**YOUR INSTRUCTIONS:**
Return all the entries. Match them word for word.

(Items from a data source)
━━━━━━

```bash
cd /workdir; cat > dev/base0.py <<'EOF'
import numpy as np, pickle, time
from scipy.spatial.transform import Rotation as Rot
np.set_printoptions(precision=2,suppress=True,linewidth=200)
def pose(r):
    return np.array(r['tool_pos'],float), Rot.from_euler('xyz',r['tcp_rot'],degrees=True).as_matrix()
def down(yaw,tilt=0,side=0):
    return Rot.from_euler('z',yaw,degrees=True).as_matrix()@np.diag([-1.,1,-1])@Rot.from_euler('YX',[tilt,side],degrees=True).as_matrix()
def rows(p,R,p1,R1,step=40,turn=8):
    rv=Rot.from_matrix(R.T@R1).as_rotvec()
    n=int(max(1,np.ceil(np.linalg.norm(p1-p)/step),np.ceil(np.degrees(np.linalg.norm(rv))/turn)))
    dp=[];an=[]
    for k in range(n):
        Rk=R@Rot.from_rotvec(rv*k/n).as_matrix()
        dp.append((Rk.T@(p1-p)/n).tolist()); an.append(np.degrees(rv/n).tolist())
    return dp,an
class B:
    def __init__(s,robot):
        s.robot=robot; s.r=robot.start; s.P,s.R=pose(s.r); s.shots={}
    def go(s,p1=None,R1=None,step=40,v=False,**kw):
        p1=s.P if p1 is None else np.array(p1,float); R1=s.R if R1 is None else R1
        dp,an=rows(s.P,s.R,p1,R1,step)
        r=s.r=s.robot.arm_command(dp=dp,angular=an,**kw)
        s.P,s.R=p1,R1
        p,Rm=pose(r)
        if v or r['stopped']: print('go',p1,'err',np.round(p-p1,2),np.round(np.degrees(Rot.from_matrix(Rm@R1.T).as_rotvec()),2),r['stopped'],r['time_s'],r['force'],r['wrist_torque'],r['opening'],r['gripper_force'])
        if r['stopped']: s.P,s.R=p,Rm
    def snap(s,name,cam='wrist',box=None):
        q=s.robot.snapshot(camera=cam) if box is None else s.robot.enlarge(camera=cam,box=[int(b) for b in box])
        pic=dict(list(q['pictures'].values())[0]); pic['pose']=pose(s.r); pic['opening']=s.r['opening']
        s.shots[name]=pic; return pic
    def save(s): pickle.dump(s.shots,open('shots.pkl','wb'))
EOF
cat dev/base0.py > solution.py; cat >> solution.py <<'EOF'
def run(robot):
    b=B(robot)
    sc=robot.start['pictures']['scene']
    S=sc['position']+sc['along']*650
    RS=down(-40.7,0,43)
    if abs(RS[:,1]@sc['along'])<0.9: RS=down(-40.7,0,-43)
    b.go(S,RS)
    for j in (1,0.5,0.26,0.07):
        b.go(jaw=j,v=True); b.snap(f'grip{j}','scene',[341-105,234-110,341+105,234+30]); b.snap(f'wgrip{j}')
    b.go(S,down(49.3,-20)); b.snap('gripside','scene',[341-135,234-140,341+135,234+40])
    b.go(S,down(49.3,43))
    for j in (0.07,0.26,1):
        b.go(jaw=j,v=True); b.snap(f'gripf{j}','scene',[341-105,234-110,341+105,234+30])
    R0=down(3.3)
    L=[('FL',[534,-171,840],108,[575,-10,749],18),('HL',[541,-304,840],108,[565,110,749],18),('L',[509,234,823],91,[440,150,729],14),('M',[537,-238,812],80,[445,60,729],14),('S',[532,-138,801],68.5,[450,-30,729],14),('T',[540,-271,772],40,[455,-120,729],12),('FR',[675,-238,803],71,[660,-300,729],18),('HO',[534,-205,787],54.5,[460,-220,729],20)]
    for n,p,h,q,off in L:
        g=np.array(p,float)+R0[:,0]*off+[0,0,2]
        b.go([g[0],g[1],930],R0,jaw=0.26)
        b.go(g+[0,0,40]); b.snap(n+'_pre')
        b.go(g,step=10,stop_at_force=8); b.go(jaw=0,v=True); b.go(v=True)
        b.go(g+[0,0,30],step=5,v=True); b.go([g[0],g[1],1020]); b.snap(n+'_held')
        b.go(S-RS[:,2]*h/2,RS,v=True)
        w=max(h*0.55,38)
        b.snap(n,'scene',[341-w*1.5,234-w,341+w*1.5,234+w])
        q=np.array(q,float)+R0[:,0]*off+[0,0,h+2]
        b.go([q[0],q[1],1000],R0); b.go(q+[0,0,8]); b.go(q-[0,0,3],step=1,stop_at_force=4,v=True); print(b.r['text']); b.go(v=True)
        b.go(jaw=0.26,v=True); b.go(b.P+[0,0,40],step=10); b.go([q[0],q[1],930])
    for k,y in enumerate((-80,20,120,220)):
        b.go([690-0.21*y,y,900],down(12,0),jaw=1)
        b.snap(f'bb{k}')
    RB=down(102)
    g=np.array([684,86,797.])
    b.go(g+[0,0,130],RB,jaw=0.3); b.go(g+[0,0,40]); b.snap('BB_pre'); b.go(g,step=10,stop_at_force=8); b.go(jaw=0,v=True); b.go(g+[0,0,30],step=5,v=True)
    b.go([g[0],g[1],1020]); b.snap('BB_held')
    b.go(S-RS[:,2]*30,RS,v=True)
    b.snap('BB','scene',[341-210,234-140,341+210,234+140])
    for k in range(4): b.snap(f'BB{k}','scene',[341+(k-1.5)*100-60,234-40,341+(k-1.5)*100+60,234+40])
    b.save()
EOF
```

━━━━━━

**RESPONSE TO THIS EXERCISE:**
```bash
cd /workdir; cat > dev/base0.py <<'EOF'
import numpy as np, pickle, time
from scipy.spatial.transform import Rotation as Rot
np.set_printoptions(precision=2,suppress=True,linewidth=200)
def pose(r):
    return np.array(r['tool_pos'],float), Rot.from_euler('xyz',r['tcp_rot'],degrees=True).as_matrix()
def down(yaw,tilt=0,side=0):
    return Rot.from_euler('z',yaw,degrees=True).as_matrix()@np.diag([-1.,1,-1])@Rot.from_euler('YX',[tilt,side],degrees=True).as_matrix()
def rows(p,R,p1,R1,step=40,turn=8):
    rv=Rot.from_matrix(R.T@R1).as_rotvec()
    n=int(max(1,np.ceil(np.linalg.norm(p1-p)/step),np.ceil(np.degrees(np.linalg.norm(rv))/turn)))
    dp=[];an=[]
    for k in range(n):
        Rk=R@Rot.from_rotvec(rv*k/n).as_matrix()
        dp.append((Rk.T@(p1-p)/n).tolist()); an.append(np.degrees(rv/n).tolist())
    return dp,an
class B:
    def __init__(s,robot):
        s.robot=robot; s.r=robot.start; s.P,s.R=pose(s.r); s.shots={}
    def go(s,p1=None,R1=None,step=40,v=False,**kw):
        p1=s.P if p1 is None else np.array(p1,float); R1=s.R if R1 is None else R1
        dp,an=rows(s.P,s.R,p1,R1,step)
        r=s.r=s.robot.arm_command(dp=dp,angular=an,**kw)
        s.P,s.R=p1,R1
        p,Rm=pose(r)
        if v or r['stopped']: print('go',p1,'err',np.round(p-p1,2),np.round(np.degrees(Rot.from_matrix(Rm@R1.T).as_rotvec()),2),r['stopped'],r['time_s'],r['force'],r['wrist_torque'],r['opening'],r['gripper_force'])
        if r['stopped']: s.P,s.R=p,Rm
    def snap(s,name,cam='wrist',box=None):
        q=s.robot.snapshot(camera=cam) if box is None else s.robot.enlarge(camera=cam,box=[int(b) for b in box])
        pic=dict(list(q['pictures'].values())[0]); pic['pose']=pose(s.r); pic['opening']=s.r['opening']
        s.shots[name]=pic; return pic
    def save(s): pickle.dump(s.shots,open('shots.pkl','wb'))
EOF
cat dev/base0.py > solution.py; cat >> solution.py <<'EOF'
def run(robot):
    b=B(robot)
    sc=robot.start['pictures']['scene']
    S=sc['position']+sc['along']*650
    RS=down(-40.7,0,43)
    if abs(RS[:,1]@sc['along'])<0.9: RS=down(-40.7,0,-43)
    b.go(S,RS)
    for j in (1,0.5,0.26,0.07):
        b.go(jaw=j,v=True); b.snap(f'grip{j}','scene',[341-105,234-110,341+105,234+30]); b.snap(f'wgrip{j}')
    b.go(S,down(49.3,-20)); b.snap('gripside','scene',[341-135,234-140,341+135,234+40])
    b.go(S,down(49.3,43))
    for j in (0.07,0.26,1):
        b.go(jaw=j,v=True); b.snap(f'gripf{j}','scene',[341-105,234-110,341+105,234+30])
    R0=down(3.3)
    L=[('FL',[534,-171,840],108,[575,-10,749],18),('HL',[541,-304,840],108,[565,110,749],18),('L',[509,234,823],91,[440,150,729],14),('M',[537,-238,812],80,[445,60,729],14),('S',[532,-138,801],68.5,[450,-30,729],14),('T',[540,-271,772],40,[455,-120,729],12),('FR',[675,-238,803],71,[660,-300,729],18),('HO',[534,-205,787],54.5,[460,-220,729],20)]
    for n,p,h,q,off in L:
        g=np.array(p,float)+R0[:,0]*off+[0,0,2]
        b.go([g[0],g[1],930],R0,jaw=0.26)
        b.go(g+[0,0,40]); b.snap(n+'_pre')
        b.go(g,step=10,stop_at_force=8); b.go(jaw=0,v=True); b.go(v=True)
        b.go(g+[0,0,30],step=5,v=True); b.go([g[0],g[1],1020]); b.snap(n+'_held')
        b.go(S-RS[:,2]*h/2,RS,v=True)
        w=max(h*0.55,38)
        b.snap(n,'scene',[341-w*1.5,234-w,341+w*1.5,234+w])
        q=np.array(q,float)+R0[:,0]*off+[0,0,h+2]
        b.go([q[0],q[1],1000],R0); b.go(q+[0,0,8]); b.go(q-[0,0,3],step=1,stop_at_force=4,v=True); print(b.r['text']); b.go(v=True)
        b.go(jaw=0.26,v=True); b.go(b.P+[0,0,40],step=10); b.go([q[0],q[1],930])
    for k,y in enumerate((-80,20,120,220)):
        b.go([690-0.21*y,y,900],down(12,0),jaw=1)
        b.snap(f'bb{k}')
    RB=down(102)
    g=np.array([684,86,797.])
    b.go(g+[0,0,130],RB,jaw=0.3); b.go(g+[0,0,40]); b.snap('BB_pre'); b.go(g,step=10,stop_at_force=8); b.go(jaw=0,v=True); b.go(g+[0,0,30],step=5,v=True)
    b.go([g[0],g[1],1020]); b.snap('BB_held')
    b.go(S-RS[:,2]*30,RS,v=True)
    b.snap('BB','scene',[341-210,234-140,341+210,234+140])
    for k in range(4): b.snap(f'BB{k}','scene',[341+(k-1.5)*100-60,234-40,341+(k-1.5)*100+60,234+40])
    b.save()
EOF
```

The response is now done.